A little roll of bills, she tucked into my shirt pocket.
“Billie,” I said. “I wish—”
“Don’t say it, honey. I know you can’t. Take me with you, I mean. I wouldn’t fit, not with the people you know there. And I’d be bad for you.”
“I’d be bad for you, Billie. I’d be a square, a wet blanket. I’ll have to be to get back in that rut, to hold down—” I didn’t want to think about it. I said, “Billie, I’m going to send you what I owe you. Can I count on your being at the same address for another week or so?”
She sighed. “I guess so, Howie. But I’ll give you my sister’s name and address, what I use for a permanent address, in case you ever – in case you might not be able to send the money right away.”
“I’ll write it down,” I said. I tore a corner off the paper the bottle had been wrapped in, looked around for something to write with; I remembered the fountain pen I’d stuck in my trousers pocket at Mame’s. It was still there.
I screwed off the cap. Something glittered, falling to the carpet, a lot of somethings. Shiny little somethings that looked like diamonds. Billie gasped. Then she was scrabbling on the floor, picking them up. I stared at the pen, the hollow pen without even a point, in my hand. Hollow and empty now. But there was still something in the cap, which I’d been holding so it hadn’t spilled. I emptied the cap out into my hand. Bigger diamonds, six of them, big and deep and beautifully cut.
My guess had been wrong. It hadn’t been heroin Gonzales had been smuggling. Diamonds. And when he’d found himself followed to Mame’s, he’d stashed them there for safety. The pen hadn’t fallen from his coat pocket; he’d hidden it there deliberately.

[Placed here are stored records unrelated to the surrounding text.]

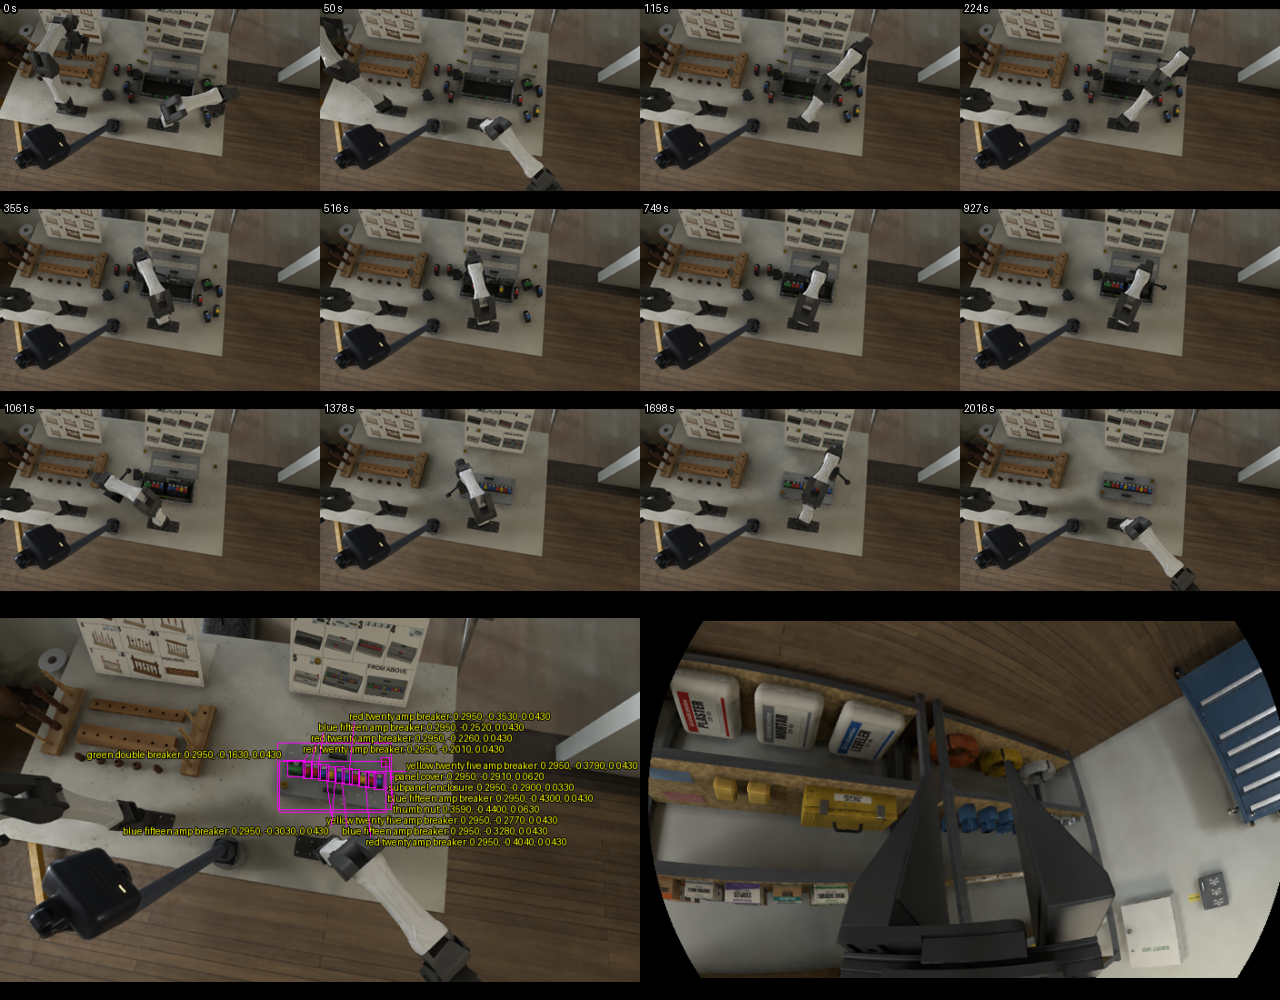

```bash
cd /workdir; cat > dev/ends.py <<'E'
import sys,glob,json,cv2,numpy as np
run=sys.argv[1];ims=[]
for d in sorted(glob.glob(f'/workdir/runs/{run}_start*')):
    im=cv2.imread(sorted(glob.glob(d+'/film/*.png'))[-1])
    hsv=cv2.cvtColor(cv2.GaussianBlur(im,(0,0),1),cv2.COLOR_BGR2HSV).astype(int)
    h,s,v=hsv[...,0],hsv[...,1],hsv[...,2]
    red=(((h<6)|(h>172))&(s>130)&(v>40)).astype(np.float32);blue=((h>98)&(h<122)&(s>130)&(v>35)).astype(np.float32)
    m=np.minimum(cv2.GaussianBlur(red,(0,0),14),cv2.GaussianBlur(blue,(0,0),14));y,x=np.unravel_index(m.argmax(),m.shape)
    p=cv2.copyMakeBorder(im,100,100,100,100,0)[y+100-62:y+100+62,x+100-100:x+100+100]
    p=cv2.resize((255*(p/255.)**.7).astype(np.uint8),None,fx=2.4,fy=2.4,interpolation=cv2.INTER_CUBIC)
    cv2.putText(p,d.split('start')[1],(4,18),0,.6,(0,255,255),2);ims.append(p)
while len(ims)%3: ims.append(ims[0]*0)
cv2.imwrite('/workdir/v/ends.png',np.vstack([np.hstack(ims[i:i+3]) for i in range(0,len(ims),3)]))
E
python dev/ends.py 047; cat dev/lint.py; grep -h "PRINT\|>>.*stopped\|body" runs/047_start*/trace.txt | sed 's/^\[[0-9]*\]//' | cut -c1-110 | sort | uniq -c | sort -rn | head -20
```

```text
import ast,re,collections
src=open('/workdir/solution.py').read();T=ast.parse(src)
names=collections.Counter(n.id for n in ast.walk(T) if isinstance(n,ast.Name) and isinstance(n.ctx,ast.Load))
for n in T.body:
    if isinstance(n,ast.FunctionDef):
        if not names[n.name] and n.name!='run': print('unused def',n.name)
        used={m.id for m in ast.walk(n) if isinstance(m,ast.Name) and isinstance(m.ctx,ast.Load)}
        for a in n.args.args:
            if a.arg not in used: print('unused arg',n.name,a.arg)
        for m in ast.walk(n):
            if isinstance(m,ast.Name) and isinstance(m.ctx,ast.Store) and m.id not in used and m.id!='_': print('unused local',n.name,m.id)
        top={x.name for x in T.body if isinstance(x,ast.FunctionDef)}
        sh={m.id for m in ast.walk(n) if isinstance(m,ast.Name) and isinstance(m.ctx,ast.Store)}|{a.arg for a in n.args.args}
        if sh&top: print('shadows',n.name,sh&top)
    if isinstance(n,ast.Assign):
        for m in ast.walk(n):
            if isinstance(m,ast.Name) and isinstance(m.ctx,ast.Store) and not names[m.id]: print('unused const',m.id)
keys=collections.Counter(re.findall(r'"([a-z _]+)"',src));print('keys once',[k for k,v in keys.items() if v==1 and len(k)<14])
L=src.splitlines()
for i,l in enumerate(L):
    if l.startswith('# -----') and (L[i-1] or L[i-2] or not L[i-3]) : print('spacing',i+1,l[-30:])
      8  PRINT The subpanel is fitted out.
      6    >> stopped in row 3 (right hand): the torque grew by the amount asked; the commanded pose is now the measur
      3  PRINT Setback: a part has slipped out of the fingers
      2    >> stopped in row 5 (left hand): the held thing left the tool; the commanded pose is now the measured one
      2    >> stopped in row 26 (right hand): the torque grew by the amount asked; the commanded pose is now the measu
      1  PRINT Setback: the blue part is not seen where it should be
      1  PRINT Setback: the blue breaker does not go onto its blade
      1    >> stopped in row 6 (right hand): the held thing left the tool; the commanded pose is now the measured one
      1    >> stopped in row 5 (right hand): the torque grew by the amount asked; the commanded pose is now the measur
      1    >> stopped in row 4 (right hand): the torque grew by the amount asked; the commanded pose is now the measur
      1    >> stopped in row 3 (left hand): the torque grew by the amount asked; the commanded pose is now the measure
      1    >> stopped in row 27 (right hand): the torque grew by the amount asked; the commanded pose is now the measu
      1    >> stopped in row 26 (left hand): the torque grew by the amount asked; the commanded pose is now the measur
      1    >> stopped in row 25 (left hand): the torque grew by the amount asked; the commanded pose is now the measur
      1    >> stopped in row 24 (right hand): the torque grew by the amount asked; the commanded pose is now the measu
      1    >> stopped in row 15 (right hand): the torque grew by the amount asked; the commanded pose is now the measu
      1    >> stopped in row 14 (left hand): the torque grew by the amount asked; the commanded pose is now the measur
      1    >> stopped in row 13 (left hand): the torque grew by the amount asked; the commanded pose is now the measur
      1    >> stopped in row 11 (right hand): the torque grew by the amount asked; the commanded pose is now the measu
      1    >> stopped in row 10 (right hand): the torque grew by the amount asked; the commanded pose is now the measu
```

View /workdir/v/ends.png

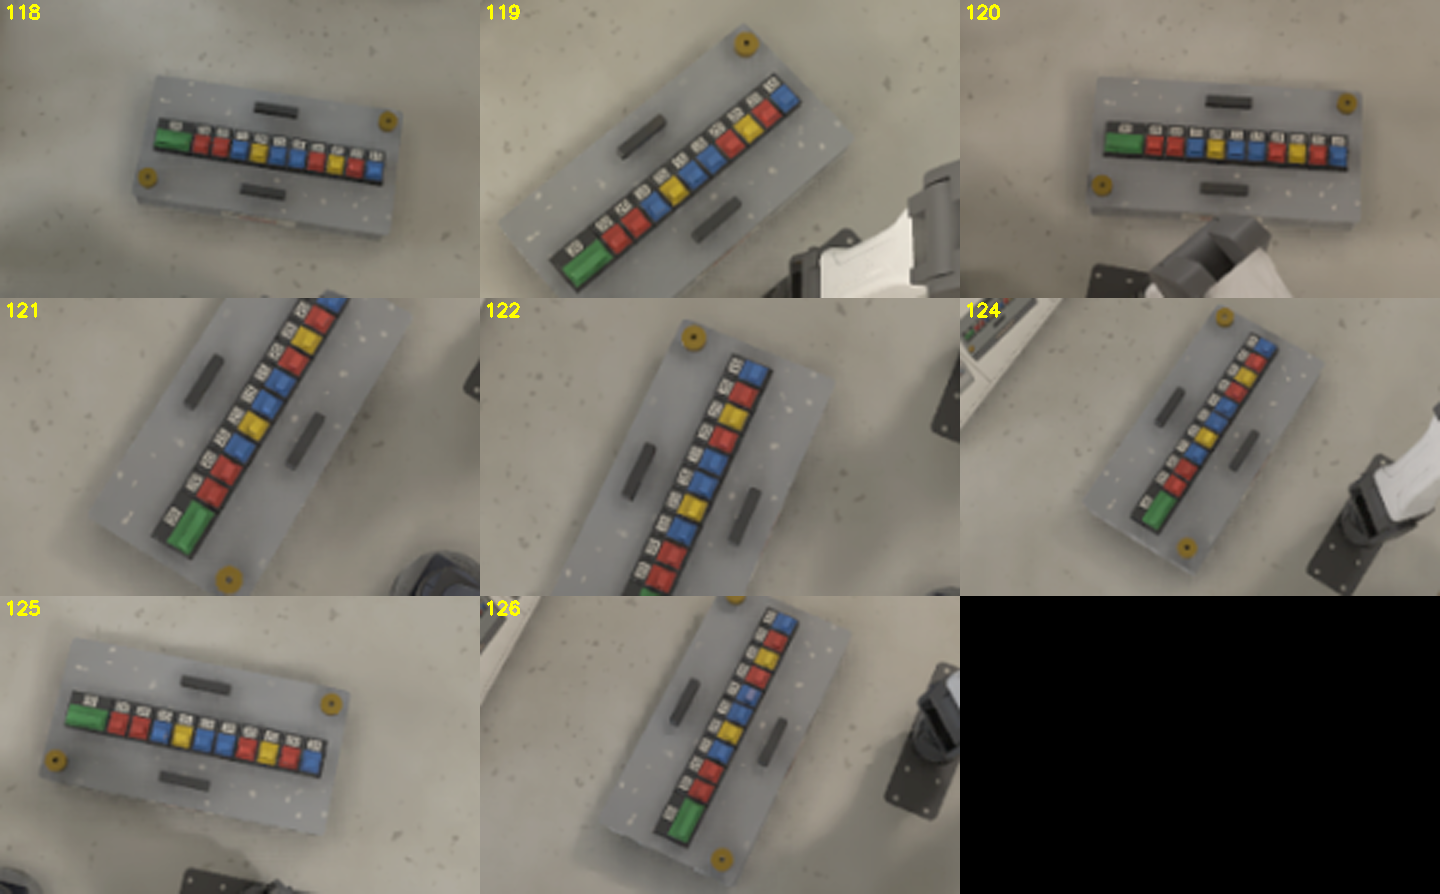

They were in two piles on the table, Billie’s hands trembling a little as she handled them one at a time. “Matched,” she said reverently. “My husband taught me stones, Howie. Those six big ones – over five carats each, cut for depth, not shallow, and they’re blue-white and I’ll bet they’re flawless, all of them, because they’re matched. And the fifteen smaller ones – they’re matched too, and they’re almost three carats apiece. You know what Karas would give us for them, Howie?”